De notre Mère du Mans

                                                                        le 12 octobre 74

                     Mon chère Frère et ma chère Sœur

Je m'empresse d'autant plus de vous répondre, chère sœur, que vous êtes dans l'inquiétude et la peine au sujet de votre intéressante petite nièce (Marguerite-Marie Maudelonde,âgée de 7 ans) : aussitôt nous avons commencé la neuvaine que vous avez demandée, nous la faisons au Sacré-Cœur; notre bonne Mère a eu la bonté de recom­mander la petite malade aux prières de la communauté; espérons que le Seigneur se laissera toucher et rendra la santé à cette chère petite, Il paraît d'après ce que J'en ai entendu dire que cette enfant est remarquable et tout à fait [1v°] privilégiée et prévenue des dons de nature et de grâce ce qui la rend doublement chère à ses parents; mais il faut avoir bon espoir qu'elle s'en tirera. Voyez, Marie est parfaitement guérie, il n'en reste plus de traces, pas plus pour le physique que pour le moral, son intelligence ne s'en ressent nullement.

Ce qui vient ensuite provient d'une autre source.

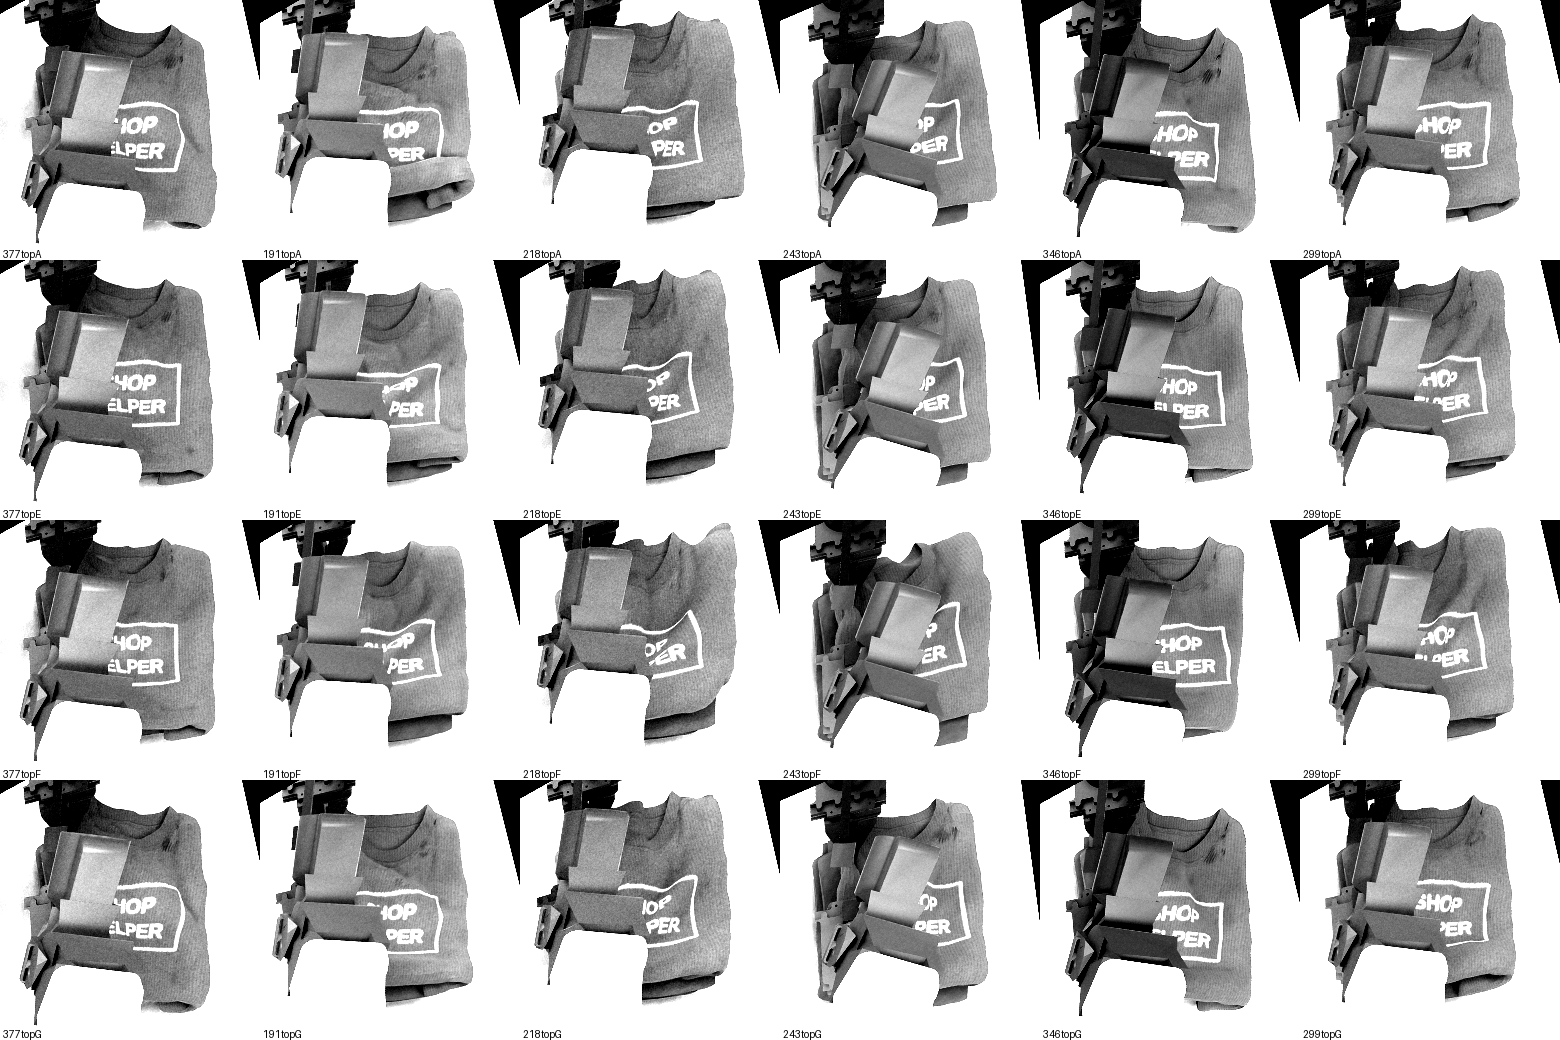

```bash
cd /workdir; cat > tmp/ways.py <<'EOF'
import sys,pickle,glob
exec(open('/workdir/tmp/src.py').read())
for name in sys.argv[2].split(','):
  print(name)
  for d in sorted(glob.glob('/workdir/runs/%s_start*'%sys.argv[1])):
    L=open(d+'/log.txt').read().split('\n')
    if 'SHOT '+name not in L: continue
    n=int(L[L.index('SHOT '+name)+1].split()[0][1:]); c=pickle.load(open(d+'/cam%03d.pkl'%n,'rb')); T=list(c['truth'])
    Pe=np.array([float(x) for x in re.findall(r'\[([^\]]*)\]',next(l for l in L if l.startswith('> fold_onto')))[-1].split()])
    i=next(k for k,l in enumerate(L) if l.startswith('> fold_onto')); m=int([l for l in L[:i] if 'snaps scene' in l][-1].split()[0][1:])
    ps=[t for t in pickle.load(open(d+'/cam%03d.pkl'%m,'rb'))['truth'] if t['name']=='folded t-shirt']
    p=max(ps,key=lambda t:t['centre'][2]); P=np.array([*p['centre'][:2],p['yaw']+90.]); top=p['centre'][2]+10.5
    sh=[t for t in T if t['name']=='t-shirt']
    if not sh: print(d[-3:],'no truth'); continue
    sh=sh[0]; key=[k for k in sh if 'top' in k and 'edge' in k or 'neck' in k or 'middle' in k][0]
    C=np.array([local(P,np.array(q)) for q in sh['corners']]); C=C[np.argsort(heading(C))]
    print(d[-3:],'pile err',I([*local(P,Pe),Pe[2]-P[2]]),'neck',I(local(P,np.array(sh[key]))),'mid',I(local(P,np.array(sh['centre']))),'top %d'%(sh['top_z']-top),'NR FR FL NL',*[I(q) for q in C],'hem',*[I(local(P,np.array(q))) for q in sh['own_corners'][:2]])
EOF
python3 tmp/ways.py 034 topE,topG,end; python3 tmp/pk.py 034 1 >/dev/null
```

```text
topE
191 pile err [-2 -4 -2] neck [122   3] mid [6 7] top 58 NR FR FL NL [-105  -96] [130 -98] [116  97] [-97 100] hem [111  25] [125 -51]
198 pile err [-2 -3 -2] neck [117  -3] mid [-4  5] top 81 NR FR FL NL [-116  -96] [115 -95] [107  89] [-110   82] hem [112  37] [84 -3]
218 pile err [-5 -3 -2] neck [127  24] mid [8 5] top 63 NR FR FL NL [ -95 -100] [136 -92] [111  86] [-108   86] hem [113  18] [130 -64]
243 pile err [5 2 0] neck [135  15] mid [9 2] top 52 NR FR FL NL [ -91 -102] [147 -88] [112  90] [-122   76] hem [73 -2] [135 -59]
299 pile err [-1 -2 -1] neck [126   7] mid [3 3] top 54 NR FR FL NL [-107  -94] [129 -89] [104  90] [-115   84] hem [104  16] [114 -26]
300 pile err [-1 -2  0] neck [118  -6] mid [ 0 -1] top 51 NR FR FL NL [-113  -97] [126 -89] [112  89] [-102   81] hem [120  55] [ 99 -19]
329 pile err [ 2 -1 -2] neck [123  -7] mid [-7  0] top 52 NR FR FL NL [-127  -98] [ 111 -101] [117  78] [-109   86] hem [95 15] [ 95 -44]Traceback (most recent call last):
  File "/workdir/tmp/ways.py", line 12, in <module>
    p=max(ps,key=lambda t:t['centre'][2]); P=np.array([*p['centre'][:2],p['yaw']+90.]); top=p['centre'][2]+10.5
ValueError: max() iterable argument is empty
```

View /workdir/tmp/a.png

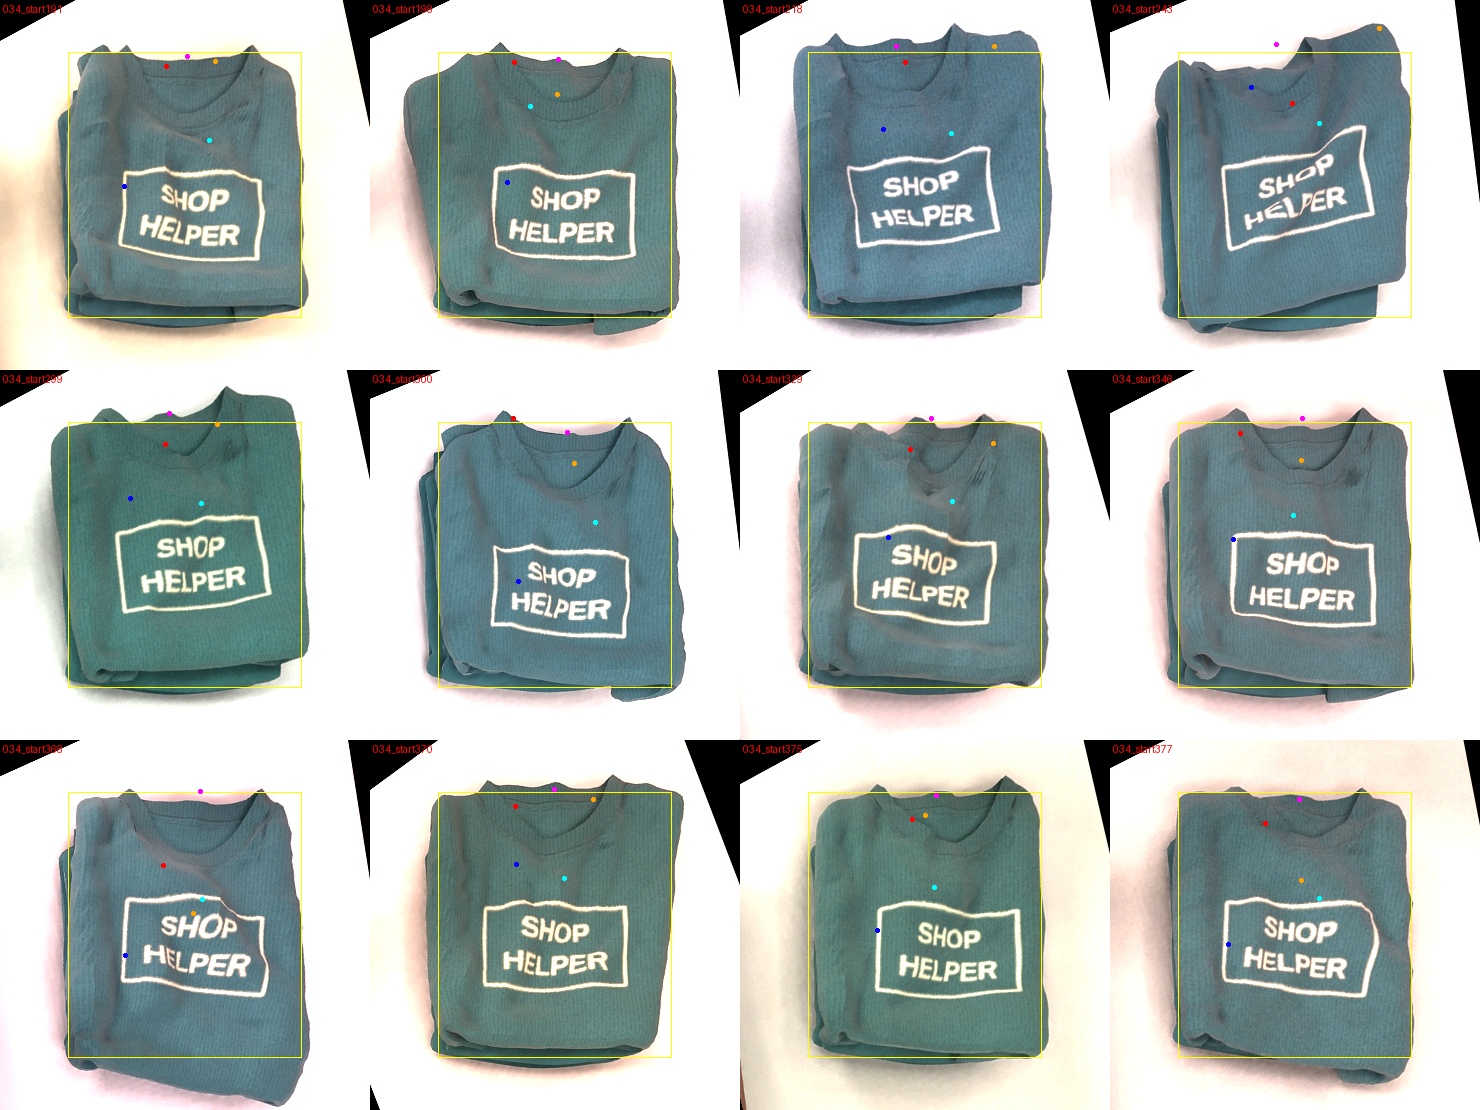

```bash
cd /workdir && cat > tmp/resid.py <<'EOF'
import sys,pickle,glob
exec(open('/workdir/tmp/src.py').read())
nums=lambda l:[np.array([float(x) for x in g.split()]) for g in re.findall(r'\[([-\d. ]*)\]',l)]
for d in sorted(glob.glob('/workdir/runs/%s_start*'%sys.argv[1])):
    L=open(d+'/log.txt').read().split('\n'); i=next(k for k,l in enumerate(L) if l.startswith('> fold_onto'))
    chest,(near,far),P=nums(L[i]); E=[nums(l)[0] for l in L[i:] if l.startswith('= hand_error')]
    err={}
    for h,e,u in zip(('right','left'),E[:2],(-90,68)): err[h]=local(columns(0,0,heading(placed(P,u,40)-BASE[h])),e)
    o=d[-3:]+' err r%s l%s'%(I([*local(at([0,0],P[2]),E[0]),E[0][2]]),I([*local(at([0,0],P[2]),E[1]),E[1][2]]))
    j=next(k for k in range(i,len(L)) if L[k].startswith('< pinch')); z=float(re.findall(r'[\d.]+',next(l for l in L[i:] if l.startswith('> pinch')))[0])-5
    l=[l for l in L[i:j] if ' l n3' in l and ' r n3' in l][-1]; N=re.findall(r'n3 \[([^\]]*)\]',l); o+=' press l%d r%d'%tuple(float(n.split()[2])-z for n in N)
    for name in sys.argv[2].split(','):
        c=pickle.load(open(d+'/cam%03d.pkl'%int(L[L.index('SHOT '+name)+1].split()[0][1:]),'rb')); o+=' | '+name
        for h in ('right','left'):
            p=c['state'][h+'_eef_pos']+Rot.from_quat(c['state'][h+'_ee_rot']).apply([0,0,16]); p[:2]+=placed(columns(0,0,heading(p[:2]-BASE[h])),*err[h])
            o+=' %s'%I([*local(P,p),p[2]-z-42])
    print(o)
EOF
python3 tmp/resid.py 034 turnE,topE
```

Le Seigneur semble vouloir répondre au conseil que vous m'avez demandé lors de votre voyage au Mans; vous ne saviez que faire au sujet de la pension où était Jeanne; il vous déplaisait de la retirer et il ne vous plaisait pas de lui voir faire sa première communion dans une autre paroisse que la vôtre; réfléchissez maintenant à ce que vous devez faire, l'occasion est favorable, je prie beaucoup pour cela, car du bon choix d'une maison d'éducation dépend bien souvent le bonheur d'une jeune fille; surtout pour Jeanne qui sera bonne ou mauvaise selon l'éducation qu'elle recevra; le Seigneur [2r°] vous a confié une enfant de grande espérance, son intelligence, son cœur, son esprit ont besoin d'une main habile pour être dirigés, si cela lui manquait au lieu de la consolation que vous devez en attendre, ce serait de la désolation, mais rassurez-vous, je (. . . )

La dernière fois que je l'ai vue que j'en ai été charmée, elle était si gentille, si bien élevée qu'elle m'a fait un véritable plaisir!

 

Marie et Pauline sont rentrées; elles paraissent bien disposées et contentes d'être rentrées; aussi elles ont eu de tristes vacances, leur bonne ayant été très malade (Louise Marais), il a fallu la soigner et s'occuper du ménage, cela les a fatiguées, elles n'ont pas bonne mine, Marie se ressent encore de la fatigue, elle croit quelquefois qu'elle ne va pas pouvoir rester debout le temps de s'habiller. Zélie aussi en a été malade, le l'ai trouvée maigrie, à dire vrai je ne sais comment elle peut tenir à un genre de vie comme le sien; pour soigner Louise elle a pris des Srs pour la veiller [2v°l mais outre son travail de la journée il fallait se coucher à onze heures, souvent se lever à minuit, à deux heures, faire à manger pour la malade et outre cela se lever pour sa petite fille; dites-moi si elle ne se tue pas ! enfin je n'y peux que…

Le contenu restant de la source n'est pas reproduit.